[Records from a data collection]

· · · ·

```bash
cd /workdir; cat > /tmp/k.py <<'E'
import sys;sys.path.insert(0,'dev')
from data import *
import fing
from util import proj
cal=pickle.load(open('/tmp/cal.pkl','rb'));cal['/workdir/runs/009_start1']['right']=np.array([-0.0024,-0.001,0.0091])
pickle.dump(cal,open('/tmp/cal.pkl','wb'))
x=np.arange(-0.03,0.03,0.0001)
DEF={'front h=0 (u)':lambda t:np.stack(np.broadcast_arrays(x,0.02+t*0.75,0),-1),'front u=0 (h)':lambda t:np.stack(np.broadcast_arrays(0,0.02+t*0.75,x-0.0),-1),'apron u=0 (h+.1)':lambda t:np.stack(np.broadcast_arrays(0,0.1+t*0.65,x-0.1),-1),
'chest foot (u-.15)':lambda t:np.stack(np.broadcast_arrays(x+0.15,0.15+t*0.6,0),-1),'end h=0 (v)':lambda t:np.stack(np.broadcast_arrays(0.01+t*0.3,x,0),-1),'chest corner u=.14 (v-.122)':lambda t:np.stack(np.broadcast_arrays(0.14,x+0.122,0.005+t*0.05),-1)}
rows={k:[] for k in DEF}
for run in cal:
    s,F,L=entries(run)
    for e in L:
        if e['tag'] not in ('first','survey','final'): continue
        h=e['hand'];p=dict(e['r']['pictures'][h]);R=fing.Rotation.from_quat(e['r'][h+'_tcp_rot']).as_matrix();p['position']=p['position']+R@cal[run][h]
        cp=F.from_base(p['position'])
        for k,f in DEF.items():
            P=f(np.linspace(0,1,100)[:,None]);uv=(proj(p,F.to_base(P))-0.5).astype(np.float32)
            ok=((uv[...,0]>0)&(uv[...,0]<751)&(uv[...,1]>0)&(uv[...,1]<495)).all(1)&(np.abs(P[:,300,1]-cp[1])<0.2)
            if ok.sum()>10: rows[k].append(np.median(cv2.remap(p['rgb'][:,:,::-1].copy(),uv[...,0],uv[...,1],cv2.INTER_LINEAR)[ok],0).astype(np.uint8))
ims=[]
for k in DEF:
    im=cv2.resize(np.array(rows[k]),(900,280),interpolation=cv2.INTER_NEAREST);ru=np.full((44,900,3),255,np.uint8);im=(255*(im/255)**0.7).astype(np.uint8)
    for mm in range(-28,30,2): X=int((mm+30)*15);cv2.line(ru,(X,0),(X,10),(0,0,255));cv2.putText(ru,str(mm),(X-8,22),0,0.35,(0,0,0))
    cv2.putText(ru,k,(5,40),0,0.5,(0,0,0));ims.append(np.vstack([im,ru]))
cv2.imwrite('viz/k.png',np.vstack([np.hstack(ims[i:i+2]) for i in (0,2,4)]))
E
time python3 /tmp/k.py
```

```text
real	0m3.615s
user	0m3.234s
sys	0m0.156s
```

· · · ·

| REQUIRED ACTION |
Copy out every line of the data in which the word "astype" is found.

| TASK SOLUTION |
            P=f(np.linspace(0,1,100)[:,None]);uv=(proj(p,F.to_base(P))-0.5).astype(np.float32)
            if ok.sum()>10: rows[k].append(np.median(cv2.remap(p['rgb'][:,:,::-1].copy(),uv[...,0],uv[...,1],cv2.INTER_LINEAR)[ok],0).astype(np.uint8))
    im=cv2.resize(np.array(rows[k]),(900,280),interpolation=cv2.INTER_NEAREST);ru=np.full((44,900,3),255,np.uint8);im=(255*(im/255)**0.7).astype(np.uint8)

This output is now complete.